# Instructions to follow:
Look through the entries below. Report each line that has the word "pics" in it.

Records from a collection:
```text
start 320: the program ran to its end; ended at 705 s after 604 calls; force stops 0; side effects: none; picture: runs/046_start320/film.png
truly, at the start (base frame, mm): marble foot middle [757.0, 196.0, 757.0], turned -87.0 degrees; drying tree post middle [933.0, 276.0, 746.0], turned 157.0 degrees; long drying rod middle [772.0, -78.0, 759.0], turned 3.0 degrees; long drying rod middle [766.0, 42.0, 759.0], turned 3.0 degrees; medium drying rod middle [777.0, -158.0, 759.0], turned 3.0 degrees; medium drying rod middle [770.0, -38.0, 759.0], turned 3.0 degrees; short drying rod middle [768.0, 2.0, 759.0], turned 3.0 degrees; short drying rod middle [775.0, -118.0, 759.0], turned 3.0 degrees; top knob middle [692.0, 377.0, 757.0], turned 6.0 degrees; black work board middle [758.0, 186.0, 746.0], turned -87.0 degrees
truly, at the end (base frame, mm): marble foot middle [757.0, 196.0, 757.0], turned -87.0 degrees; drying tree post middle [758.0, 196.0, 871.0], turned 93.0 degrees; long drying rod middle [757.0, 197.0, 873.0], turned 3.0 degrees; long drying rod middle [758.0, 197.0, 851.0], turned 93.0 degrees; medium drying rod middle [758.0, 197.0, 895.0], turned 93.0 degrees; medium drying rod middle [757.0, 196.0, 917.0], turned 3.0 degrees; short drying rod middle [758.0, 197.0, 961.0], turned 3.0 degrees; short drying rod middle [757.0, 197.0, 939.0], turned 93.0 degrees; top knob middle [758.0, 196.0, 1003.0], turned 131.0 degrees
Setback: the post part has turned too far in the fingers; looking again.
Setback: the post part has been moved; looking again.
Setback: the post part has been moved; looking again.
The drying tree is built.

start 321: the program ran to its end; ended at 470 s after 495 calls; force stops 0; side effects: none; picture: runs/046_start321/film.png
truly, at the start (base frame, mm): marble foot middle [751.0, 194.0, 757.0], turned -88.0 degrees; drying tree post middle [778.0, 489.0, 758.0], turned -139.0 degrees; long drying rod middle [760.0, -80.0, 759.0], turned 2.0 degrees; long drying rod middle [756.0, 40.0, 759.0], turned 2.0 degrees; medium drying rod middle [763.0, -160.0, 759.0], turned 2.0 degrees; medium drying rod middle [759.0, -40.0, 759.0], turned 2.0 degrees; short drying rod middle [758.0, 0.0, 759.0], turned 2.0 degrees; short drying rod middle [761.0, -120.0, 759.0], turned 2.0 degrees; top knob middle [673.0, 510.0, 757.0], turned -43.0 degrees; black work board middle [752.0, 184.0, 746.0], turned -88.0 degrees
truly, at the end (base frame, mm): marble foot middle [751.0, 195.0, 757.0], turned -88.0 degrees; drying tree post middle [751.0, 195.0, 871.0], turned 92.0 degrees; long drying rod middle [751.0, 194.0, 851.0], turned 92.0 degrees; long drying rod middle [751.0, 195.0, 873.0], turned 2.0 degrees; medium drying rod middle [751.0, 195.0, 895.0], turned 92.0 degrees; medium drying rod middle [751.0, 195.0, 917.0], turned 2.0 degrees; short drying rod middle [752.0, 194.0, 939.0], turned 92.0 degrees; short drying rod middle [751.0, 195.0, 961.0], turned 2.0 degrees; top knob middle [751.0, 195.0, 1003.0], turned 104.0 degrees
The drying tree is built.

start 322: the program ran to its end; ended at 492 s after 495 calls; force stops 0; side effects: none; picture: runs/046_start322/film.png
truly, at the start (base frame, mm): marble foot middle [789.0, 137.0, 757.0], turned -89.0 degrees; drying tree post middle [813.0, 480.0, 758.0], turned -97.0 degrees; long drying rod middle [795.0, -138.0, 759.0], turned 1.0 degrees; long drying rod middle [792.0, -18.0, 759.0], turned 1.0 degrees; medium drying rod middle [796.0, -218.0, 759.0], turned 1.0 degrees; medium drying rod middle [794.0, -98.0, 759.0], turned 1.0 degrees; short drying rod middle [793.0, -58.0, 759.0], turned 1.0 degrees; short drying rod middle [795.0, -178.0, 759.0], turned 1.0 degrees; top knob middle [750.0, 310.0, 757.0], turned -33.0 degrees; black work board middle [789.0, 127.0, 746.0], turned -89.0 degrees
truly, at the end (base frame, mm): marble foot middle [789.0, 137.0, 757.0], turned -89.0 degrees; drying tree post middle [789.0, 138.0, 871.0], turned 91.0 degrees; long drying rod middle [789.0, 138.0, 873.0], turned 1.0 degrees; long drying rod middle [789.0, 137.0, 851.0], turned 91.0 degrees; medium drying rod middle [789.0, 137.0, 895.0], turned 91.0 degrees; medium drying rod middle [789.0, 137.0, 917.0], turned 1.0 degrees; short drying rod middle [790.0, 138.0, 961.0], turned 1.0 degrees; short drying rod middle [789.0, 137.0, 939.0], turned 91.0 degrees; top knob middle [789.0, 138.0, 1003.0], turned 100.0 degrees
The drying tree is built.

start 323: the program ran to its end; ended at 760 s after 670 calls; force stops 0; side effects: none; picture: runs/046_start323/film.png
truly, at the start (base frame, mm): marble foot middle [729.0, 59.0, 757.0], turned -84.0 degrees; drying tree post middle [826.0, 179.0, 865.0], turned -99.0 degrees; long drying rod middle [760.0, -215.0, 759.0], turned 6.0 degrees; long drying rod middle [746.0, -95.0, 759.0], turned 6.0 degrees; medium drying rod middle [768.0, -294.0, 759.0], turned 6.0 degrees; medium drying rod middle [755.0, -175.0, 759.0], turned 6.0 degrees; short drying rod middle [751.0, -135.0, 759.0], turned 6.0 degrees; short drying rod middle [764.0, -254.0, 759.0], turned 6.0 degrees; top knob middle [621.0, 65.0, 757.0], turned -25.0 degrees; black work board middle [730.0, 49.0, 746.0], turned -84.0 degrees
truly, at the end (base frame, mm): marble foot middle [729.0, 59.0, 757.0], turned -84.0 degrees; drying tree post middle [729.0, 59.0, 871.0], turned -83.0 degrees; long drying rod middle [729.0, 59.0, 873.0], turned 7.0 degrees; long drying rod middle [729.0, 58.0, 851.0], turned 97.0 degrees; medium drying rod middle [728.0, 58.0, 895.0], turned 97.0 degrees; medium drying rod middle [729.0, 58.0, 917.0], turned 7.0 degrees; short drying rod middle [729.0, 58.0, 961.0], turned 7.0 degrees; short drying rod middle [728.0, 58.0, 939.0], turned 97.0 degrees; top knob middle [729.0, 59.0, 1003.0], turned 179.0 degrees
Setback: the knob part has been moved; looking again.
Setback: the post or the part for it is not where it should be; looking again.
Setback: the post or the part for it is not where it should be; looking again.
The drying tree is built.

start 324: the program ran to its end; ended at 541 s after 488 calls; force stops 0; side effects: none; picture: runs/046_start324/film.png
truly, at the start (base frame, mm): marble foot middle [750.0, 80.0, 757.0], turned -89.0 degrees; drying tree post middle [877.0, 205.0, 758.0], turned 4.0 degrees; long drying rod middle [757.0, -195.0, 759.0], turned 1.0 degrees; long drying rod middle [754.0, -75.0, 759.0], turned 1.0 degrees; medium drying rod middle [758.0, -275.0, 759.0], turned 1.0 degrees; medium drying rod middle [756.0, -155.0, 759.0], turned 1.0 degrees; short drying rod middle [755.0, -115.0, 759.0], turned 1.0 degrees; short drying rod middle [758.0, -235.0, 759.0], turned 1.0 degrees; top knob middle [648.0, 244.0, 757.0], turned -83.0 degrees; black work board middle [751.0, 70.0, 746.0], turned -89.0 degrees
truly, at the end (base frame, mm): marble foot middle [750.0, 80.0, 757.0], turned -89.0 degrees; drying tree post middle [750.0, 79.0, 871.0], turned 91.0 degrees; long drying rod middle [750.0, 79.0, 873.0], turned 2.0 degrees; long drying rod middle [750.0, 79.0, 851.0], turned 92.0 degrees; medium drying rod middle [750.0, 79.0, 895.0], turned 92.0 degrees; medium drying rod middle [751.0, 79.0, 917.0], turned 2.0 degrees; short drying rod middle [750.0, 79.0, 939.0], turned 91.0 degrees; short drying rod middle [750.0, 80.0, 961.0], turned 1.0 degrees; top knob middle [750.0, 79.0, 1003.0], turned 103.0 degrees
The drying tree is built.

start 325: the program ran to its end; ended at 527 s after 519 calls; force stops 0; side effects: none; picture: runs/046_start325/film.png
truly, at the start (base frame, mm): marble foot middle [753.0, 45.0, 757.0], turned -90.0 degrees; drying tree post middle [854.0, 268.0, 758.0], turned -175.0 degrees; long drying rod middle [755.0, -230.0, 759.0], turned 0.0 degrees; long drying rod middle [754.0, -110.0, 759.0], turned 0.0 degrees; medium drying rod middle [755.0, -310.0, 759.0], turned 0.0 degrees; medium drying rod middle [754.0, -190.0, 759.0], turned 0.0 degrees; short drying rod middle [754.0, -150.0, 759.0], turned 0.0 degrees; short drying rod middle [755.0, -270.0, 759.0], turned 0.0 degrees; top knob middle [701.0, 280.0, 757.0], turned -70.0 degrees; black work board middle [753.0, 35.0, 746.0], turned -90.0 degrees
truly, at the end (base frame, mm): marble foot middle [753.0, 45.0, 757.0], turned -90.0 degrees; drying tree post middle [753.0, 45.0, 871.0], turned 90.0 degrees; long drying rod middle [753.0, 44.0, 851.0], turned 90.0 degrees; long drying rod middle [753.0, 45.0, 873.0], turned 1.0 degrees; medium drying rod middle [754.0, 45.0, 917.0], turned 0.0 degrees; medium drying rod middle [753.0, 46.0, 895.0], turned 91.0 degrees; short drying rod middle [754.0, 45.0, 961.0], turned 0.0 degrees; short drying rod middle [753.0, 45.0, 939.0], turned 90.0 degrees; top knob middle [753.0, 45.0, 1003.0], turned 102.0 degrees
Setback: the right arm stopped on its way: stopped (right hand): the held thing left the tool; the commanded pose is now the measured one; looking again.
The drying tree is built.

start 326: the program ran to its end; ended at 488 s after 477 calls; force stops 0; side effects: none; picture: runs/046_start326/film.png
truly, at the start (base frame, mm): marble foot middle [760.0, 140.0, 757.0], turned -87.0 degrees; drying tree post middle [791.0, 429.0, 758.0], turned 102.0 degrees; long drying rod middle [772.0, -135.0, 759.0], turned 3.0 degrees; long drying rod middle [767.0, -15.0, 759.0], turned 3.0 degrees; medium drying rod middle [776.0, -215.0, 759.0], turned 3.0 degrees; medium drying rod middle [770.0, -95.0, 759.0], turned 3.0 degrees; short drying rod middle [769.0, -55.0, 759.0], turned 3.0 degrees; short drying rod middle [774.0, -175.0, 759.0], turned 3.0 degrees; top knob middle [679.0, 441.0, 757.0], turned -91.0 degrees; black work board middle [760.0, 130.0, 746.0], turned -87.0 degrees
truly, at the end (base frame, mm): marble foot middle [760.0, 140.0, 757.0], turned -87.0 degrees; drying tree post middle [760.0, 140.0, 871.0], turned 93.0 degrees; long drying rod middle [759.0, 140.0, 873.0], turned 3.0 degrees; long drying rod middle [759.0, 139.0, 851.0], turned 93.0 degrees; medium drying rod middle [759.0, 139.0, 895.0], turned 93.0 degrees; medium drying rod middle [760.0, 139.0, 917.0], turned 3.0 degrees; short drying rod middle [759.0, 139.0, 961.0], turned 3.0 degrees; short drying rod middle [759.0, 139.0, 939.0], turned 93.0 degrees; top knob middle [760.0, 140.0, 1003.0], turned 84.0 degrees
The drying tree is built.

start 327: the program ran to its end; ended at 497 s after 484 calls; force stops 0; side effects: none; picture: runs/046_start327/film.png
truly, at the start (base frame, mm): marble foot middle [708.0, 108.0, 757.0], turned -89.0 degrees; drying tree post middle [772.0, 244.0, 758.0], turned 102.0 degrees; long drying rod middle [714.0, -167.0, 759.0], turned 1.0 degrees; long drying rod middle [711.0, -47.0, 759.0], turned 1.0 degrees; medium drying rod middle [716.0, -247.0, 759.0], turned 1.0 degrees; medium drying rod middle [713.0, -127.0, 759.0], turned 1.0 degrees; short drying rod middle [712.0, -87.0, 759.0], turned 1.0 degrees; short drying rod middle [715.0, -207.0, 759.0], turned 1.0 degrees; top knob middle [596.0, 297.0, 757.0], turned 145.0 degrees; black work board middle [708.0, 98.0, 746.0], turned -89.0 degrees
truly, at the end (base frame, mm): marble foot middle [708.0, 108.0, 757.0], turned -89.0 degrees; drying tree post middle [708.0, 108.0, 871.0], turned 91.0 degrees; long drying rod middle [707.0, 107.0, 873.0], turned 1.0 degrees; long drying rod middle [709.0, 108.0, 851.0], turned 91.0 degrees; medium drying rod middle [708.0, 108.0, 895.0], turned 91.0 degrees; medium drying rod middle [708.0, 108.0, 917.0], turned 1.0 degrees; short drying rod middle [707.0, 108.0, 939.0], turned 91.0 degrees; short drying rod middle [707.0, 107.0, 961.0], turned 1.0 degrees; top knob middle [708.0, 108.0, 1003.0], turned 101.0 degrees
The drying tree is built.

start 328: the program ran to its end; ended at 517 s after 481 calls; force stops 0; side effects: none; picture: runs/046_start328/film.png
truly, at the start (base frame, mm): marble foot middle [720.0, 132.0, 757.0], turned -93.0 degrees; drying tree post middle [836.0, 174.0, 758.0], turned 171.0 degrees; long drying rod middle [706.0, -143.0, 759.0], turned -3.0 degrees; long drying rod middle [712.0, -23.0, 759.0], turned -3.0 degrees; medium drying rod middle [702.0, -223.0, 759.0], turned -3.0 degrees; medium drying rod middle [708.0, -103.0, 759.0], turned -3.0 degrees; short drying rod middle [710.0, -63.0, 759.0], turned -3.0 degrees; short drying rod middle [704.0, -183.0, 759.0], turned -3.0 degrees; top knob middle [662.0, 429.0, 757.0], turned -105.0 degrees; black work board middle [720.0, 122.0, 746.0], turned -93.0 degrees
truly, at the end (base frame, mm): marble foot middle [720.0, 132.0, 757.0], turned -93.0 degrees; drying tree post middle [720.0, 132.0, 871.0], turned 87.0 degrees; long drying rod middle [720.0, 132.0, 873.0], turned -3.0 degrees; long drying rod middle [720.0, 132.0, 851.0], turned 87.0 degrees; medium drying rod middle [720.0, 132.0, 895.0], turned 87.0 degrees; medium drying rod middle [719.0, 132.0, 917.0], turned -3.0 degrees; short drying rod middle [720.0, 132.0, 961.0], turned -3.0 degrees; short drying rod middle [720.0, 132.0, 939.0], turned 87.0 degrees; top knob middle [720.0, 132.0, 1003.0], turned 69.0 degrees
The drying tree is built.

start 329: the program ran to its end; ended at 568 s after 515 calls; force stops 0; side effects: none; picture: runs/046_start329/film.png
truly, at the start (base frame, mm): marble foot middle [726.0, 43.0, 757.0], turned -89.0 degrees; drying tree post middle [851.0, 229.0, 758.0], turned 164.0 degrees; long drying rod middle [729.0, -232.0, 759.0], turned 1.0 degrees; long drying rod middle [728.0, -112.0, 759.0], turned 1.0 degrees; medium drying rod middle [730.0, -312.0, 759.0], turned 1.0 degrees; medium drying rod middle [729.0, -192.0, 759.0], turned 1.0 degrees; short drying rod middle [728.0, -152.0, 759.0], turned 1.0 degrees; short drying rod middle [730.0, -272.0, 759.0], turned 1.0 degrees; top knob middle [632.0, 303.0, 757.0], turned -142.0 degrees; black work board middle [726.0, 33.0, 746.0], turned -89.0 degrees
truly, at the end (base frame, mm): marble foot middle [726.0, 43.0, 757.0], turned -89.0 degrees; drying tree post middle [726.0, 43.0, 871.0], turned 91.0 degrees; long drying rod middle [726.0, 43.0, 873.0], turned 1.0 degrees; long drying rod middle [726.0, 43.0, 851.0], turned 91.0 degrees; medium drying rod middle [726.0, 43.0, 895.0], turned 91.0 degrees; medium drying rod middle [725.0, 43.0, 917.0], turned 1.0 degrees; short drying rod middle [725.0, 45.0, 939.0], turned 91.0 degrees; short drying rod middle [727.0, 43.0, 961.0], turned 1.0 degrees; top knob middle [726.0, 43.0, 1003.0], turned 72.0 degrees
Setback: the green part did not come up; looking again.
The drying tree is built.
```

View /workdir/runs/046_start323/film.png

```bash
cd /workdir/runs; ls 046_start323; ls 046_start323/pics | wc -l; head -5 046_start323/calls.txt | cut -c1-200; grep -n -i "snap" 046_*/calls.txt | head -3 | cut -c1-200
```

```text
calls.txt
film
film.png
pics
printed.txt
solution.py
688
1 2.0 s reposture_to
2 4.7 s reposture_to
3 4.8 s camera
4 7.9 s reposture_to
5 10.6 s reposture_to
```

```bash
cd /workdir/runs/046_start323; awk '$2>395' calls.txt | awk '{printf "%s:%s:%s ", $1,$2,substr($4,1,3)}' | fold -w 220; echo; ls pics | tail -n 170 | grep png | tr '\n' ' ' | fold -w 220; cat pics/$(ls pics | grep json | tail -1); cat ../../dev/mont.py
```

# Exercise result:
cd /workdir/runs; ls 046_start323; ls 046_start323/pics | wc -l; head -5 046_start323/calls.txt | cut -c1-200; grep -n -i "snap" 046_*/calls.txt | head -3 | cut -c1-200
pics
cd /workdir/runs/046_start323; awk '$2>395' calls.txt | awk '{printf "%s:%s:%s ", $1,$2,substr($4,1,3)}' | fold -w 220; echo; ls pics | tail -n 170 | grep png | tr '\n' ' ' | fold -w 220; cat pics/$(ls pics | grep json | tail -1); cat ../../dev/mont.py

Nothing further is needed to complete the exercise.